Dans cet Ehpad sinistre et spectral, dédale de fauteuils roulants, un homme et une femme couverts de sang tentent de se rejoindre comme des zombies. Sous les tambours, une ronde joyeuse devient une étrange marche funèbre célébrant la mort. Les nouvelles épiphanies de la beauté.

"Vous voulez voir mon autopsie"

"On va finir nu dans une chambre froide. Pourquoi ça vous dérange tant la nudité sur scène ?". Angélica Liddell met les critiques de théâtre face à leur méchanceté et leur rend la pareille.

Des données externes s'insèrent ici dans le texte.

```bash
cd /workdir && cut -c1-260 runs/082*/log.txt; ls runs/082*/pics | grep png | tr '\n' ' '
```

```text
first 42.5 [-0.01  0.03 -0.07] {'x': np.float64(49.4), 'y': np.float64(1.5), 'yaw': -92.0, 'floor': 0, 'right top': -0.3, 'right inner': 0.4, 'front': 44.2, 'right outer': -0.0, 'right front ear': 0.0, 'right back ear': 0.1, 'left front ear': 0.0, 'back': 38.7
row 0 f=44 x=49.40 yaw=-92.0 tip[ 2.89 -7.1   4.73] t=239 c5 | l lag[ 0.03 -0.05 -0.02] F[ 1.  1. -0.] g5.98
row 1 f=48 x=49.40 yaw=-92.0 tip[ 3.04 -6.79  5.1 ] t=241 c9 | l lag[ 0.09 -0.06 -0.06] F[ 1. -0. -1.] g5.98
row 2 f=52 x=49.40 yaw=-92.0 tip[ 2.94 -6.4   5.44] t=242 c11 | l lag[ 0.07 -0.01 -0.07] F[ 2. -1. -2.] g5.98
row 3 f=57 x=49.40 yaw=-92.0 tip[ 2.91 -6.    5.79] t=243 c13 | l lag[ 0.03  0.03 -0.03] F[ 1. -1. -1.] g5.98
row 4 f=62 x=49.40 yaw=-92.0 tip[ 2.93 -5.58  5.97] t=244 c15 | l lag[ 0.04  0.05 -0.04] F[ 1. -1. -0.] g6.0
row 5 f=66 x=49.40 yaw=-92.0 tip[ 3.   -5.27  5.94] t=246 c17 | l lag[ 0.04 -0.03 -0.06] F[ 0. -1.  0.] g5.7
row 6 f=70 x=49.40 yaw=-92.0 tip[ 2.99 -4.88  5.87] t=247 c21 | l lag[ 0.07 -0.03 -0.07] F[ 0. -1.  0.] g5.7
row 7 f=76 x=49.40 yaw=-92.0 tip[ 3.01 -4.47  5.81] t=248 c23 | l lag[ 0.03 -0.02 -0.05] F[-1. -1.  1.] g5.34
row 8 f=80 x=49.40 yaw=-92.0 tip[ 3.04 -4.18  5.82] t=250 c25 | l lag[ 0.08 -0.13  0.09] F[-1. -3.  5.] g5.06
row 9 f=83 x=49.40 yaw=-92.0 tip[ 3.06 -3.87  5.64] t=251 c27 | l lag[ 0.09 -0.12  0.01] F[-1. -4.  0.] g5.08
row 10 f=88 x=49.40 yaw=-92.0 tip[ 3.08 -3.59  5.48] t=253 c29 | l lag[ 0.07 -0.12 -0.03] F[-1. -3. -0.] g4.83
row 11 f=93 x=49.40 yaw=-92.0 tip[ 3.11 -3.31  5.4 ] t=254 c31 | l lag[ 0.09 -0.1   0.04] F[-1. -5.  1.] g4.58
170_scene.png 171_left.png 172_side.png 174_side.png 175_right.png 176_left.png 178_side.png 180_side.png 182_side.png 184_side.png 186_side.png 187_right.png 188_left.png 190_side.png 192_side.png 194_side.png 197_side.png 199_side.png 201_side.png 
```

Elle reprend la même aversion de Bergman pour les critiques, "un ennemi mortel qui s'anéantit lui-même", selon lui. Bergman en avait même frappé un. "Je te méprise, je te hais, je te souhaite le pire", disait-il dans ses Carnets de travail. Le Figaro, Le Monde, Libération… Angélica Liddell lit les pires critiques à son sujet et interpelle leurs auteurs. "Où es-tu Philippe ? Où es-tu connard ?".

L'artiste espagnole représente ce mal de l'artiste, abîmé et torturé par son public éternellement insatisfait. "Vous voulez voir mon autopsie, mes organes". "Se soumettre à ce jugement constant est meurtrier", rappelle la metteuse en scène à la fin du spectacle. Le "pouce levé ou baissé" n'arrête pas le temps, principal assassin pour Angélica Liddell. Le pouce était définitivement levé pour le public qui a ovationné l'artiste sous la pluie, dansant sur It's a Sin des Pet Shop Boys. Ces funérailles de Bergman deviennent une prière pour le salut de son âme et notre salut collectif.

"Dämon. El funeral de Bergman" d'Angélica Liddell jusqu'au 5 juillet au Festival d'Avignon et du 26 septembre au 6 octobre 2024 au théâtre de l'Odéon à Paris.